It’s just like in the disaster movies!
Boss, can you hear me? It’s me, Johnson! Oh, it’s still night-time in LA? Sorry to wake you up, but I’ve got great news!
Well, I’m here in the Philippines, of all places…. They’ve “captured” this huge honking 21-foot-long crocodile which has already attacked several people.
Get some film crews out here right away, Boss, I have a feeling this one is gonna pop soon. I’m watching ‘em right now, moving the “captured” croc.
The team leader couldn’t be bothered to stop smoking long enough for the historic photo, but then in fairness, lung cancer is going to be the least of his problems. He’s about to drop ashes on the croc’s hood.

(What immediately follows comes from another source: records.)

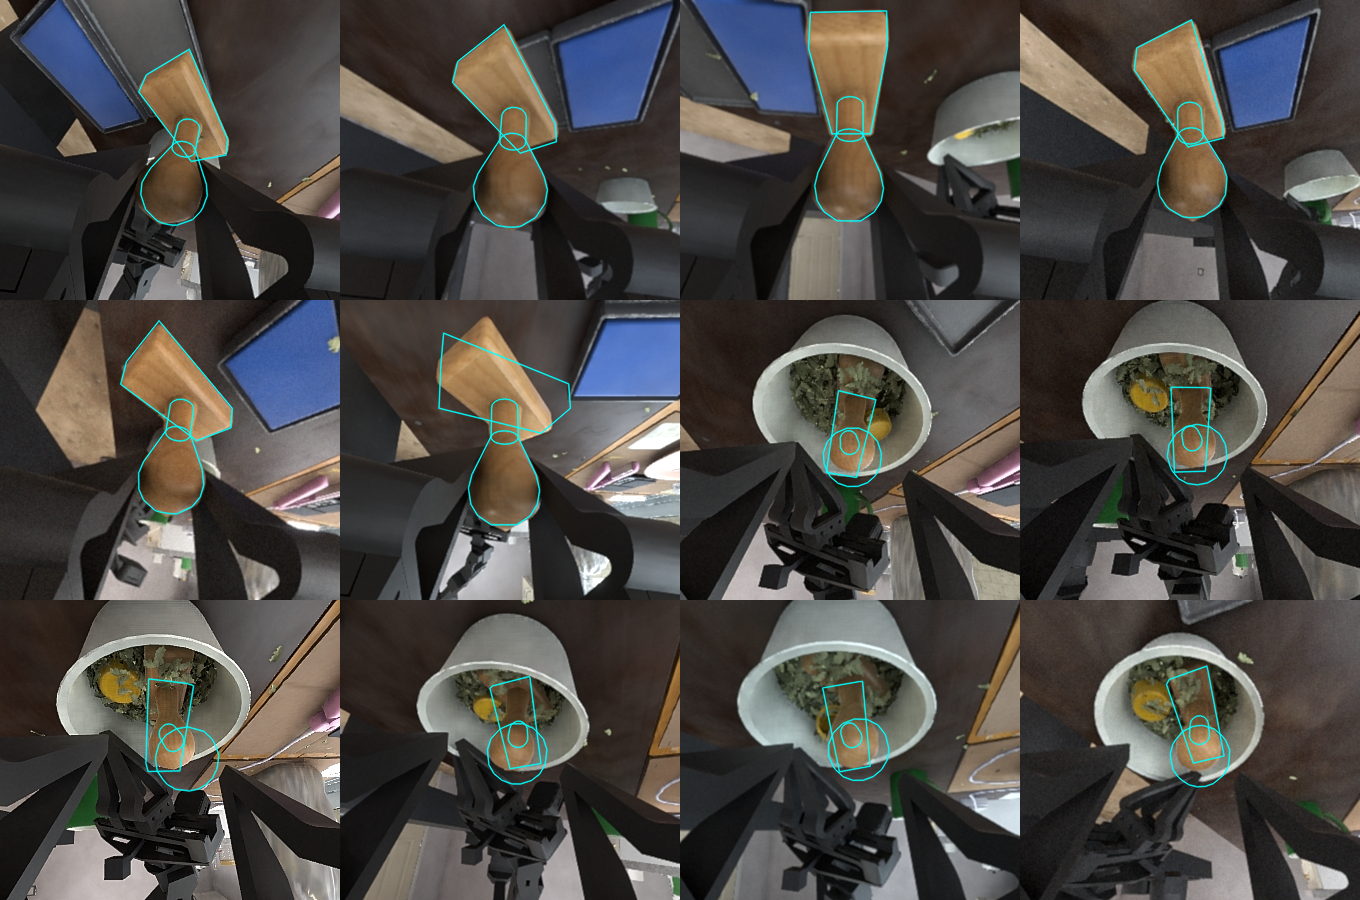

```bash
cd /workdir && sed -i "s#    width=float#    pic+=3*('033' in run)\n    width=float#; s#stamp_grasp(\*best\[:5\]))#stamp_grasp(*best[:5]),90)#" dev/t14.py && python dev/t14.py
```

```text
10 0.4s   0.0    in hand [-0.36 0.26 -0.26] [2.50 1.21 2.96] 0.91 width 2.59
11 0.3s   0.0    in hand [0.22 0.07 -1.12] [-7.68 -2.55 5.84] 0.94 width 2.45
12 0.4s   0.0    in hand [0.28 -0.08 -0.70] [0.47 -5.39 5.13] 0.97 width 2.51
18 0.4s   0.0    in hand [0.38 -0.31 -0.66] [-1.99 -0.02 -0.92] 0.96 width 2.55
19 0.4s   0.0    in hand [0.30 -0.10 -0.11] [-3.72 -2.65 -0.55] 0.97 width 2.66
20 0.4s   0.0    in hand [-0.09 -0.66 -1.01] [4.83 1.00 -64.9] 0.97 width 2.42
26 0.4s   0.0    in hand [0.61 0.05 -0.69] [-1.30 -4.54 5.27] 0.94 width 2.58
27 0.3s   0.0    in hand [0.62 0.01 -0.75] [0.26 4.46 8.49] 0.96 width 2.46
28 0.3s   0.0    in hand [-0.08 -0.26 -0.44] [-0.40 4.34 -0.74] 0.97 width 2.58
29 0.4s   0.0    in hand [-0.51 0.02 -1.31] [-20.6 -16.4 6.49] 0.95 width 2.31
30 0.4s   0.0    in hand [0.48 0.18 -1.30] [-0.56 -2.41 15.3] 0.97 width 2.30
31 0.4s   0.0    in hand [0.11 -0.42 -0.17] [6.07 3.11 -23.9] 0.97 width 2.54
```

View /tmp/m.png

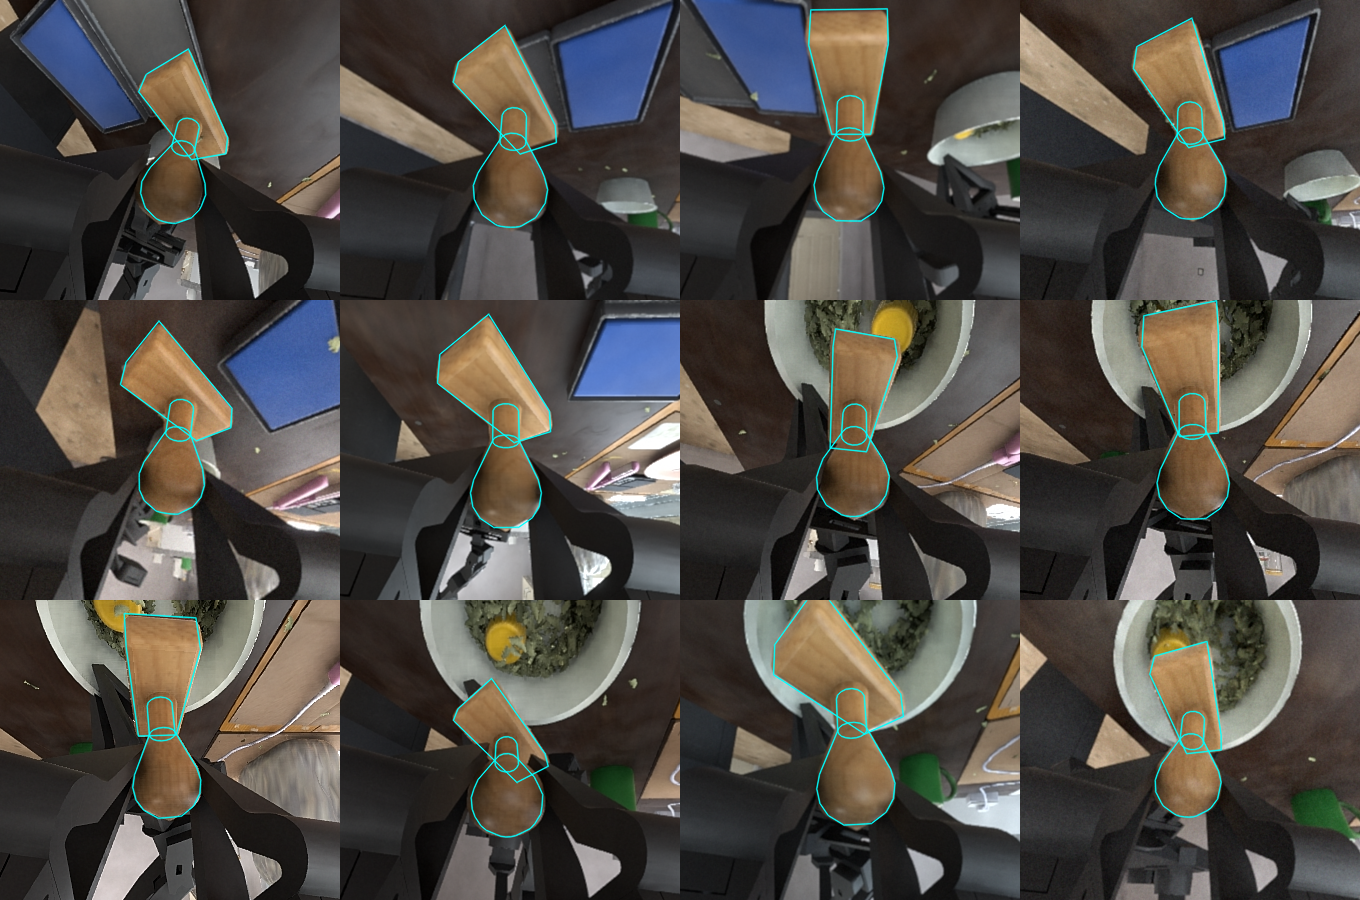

The “guard” with a rifle is zoned out, trying to remember the third verse to “MacArthur Park…” The Croc Mover they’re using is made of logs, and was state-of-the-art in the 12th century. Its axle is about to break, and the croc is tied down with flimsy knots that look like some Boy Scouts lost interest and went off to make s’mores.
Working title? Call it “Mondo Croc!” Script? Are you kidding me, Boss? This puppy is gonna write itself!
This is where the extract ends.